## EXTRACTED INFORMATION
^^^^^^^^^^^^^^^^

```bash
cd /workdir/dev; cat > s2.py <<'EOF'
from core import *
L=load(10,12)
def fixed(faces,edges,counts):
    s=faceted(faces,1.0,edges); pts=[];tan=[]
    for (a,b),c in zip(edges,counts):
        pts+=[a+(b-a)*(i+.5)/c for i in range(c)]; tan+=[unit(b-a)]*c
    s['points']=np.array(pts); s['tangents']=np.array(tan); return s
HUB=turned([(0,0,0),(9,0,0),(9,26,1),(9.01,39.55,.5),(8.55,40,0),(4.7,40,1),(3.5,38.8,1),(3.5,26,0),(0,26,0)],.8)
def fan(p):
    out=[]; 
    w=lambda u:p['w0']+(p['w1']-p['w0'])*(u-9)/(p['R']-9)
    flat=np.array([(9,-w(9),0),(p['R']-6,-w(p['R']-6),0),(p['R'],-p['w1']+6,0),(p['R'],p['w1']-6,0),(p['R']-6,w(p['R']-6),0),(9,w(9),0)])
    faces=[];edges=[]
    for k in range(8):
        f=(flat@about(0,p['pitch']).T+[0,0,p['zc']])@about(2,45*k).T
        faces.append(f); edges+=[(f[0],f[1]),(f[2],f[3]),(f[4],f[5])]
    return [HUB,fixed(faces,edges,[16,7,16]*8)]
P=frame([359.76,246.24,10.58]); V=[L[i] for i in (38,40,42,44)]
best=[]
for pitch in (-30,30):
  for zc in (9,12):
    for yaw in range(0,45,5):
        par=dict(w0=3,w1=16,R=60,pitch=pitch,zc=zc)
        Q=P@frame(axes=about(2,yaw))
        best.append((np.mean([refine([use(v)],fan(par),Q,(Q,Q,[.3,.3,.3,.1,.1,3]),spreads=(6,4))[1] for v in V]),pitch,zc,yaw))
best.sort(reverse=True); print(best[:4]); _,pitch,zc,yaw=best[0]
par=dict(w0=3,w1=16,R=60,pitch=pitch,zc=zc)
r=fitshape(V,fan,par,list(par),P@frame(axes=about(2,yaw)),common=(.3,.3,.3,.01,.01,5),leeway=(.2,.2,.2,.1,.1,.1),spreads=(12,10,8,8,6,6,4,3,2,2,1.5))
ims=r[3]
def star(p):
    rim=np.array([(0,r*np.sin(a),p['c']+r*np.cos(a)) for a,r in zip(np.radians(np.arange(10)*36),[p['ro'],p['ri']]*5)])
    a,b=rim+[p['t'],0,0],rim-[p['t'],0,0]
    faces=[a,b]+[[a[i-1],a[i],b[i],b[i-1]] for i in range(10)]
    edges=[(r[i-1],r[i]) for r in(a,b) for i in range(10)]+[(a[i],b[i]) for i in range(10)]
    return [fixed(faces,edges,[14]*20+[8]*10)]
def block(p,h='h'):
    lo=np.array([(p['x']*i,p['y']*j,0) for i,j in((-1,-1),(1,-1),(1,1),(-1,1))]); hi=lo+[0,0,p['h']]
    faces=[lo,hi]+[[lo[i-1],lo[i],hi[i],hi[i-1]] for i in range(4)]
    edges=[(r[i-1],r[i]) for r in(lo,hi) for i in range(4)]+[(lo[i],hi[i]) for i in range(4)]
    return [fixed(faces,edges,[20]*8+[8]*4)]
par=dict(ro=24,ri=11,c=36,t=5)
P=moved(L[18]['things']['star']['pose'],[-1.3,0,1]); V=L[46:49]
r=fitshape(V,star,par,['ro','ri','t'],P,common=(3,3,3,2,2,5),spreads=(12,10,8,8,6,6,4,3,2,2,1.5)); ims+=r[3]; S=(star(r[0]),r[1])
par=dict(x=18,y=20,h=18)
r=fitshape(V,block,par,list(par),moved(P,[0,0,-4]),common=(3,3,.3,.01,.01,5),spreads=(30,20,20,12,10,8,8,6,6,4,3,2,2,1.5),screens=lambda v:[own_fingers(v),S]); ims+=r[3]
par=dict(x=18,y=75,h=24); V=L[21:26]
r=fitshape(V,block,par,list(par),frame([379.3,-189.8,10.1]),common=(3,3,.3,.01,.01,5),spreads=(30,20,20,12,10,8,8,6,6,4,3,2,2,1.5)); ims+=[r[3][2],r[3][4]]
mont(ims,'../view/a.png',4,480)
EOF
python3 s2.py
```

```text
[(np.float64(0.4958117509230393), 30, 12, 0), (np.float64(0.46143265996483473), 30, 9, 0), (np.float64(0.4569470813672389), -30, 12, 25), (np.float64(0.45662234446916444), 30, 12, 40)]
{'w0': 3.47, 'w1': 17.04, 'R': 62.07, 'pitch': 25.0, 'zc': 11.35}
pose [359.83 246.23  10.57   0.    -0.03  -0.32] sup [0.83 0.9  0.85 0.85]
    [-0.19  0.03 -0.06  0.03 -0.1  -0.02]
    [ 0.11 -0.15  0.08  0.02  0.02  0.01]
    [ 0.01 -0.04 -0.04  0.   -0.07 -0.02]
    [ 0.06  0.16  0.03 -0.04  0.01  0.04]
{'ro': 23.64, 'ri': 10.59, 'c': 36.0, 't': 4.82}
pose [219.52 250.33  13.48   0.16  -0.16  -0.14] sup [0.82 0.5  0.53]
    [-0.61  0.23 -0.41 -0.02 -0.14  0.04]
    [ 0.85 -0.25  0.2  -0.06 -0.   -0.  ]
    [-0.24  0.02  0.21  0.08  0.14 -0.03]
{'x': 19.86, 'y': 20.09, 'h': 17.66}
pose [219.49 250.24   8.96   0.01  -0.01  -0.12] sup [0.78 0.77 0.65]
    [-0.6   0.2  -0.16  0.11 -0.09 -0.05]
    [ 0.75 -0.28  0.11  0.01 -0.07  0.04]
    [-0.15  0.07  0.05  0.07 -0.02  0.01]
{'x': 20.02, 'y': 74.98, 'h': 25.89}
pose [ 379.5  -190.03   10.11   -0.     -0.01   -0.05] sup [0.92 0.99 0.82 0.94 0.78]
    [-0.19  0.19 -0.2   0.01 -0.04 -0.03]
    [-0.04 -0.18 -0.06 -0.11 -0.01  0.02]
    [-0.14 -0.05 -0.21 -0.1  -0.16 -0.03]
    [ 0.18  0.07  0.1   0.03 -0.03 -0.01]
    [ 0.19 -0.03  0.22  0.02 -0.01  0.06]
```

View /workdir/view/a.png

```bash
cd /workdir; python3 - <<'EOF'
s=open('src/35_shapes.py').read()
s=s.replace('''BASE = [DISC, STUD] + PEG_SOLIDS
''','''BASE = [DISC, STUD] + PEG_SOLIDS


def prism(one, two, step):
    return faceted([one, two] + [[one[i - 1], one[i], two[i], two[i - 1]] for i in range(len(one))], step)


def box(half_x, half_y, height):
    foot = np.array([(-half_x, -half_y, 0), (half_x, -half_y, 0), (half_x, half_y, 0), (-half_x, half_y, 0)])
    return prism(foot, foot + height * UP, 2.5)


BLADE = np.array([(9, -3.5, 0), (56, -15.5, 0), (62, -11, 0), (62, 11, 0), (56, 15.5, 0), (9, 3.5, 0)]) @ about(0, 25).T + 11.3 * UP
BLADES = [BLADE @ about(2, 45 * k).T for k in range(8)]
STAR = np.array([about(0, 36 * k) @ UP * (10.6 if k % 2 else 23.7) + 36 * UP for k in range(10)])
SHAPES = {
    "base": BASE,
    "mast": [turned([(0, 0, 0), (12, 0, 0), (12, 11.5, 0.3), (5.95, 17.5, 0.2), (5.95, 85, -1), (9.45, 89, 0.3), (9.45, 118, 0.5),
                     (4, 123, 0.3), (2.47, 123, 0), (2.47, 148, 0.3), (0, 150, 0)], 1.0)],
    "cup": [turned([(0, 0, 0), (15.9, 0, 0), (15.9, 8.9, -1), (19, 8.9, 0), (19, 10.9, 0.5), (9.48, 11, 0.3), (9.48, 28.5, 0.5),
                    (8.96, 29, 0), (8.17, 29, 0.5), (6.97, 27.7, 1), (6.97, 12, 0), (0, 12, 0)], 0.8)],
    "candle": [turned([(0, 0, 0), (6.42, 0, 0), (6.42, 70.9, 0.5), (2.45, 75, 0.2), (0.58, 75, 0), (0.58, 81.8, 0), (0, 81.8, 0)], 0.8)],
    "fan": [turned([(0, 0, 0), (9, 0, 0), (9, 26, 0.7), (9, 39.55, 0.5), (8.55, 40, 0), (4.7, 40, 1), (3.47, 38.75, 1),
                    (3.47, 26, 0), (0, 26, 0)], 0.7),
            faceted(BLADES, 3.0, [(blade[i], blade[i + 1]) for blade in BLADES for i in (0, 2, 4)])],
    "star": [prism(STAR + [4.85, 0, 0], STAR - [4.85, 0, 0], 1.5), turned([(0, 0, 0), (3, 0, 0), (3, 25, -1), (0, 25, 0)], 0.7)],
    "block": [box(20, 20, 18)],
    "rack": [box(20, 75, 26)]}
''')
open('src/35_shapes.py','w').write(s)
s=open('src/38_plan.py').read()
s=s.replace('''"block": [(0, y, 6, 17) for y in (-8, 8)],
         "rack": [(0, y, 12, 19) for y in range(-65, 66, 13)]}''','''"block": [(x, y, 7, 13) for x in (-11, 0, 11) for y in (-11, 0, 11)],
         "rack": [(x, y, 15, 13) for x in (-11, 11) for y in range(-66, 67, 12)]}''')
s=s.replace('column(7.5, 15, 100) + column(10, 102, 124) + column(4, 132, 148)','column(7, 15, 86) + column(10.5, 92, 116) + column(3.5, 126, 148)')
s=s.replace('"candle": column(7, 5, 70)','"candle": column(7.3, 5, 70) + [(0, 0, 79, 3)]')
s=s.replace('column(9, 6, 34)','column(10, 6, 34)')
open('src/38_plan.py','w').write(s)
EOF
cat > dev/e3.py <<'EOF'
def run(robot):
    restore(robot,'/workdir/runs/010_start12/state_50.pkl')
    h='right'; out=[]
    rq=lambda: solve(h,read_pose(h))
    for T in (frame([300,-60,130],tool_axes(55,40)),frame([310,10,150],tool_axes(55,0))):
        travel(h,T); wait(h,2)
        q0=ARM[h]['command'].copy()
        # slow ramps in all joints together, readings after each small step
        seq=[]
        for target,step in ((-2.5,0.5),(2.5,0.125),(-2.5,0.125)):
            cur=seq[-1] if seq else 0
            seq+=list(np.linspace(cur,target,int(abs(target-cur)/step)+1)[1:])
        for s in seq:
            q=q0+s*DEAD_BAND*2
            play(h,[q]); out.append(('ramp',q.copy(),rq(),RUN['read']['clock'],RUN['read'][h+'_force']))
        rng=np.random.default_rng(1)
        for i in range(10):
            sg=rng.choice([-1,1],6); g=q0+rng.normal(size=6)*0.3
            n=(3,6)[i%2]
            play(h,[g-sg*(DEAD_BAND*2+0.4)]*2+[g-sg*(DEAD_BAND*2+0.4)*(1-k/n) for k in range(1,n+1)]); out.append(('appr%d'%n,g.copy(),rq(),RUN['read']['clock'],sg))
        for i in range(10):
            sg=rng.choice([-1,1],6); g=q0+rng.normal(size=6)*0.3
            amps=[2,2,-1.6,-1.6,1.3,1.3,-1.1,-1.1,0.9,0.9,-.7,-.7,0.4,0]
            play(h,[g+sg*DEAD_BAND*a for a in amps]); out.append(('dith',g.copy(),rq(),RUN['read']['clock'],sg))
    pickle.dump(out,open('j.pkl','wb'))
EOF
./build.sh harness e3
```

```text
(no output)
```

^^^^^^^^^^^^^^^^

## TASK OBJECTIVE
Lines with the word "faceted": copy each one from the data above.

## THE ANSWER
    s=faceted(faces,1.0,edges); pts=[];tan=[]
    return faceted([one, two] + [[one[i - 1], one[i], two[i], two[i - 1]] for i in range(len(one))], step)
            faceted(BLADES, 3.0, [(blade[i], blade[i + 1]) for blade in BLADES for i in (0, 2, 4)])],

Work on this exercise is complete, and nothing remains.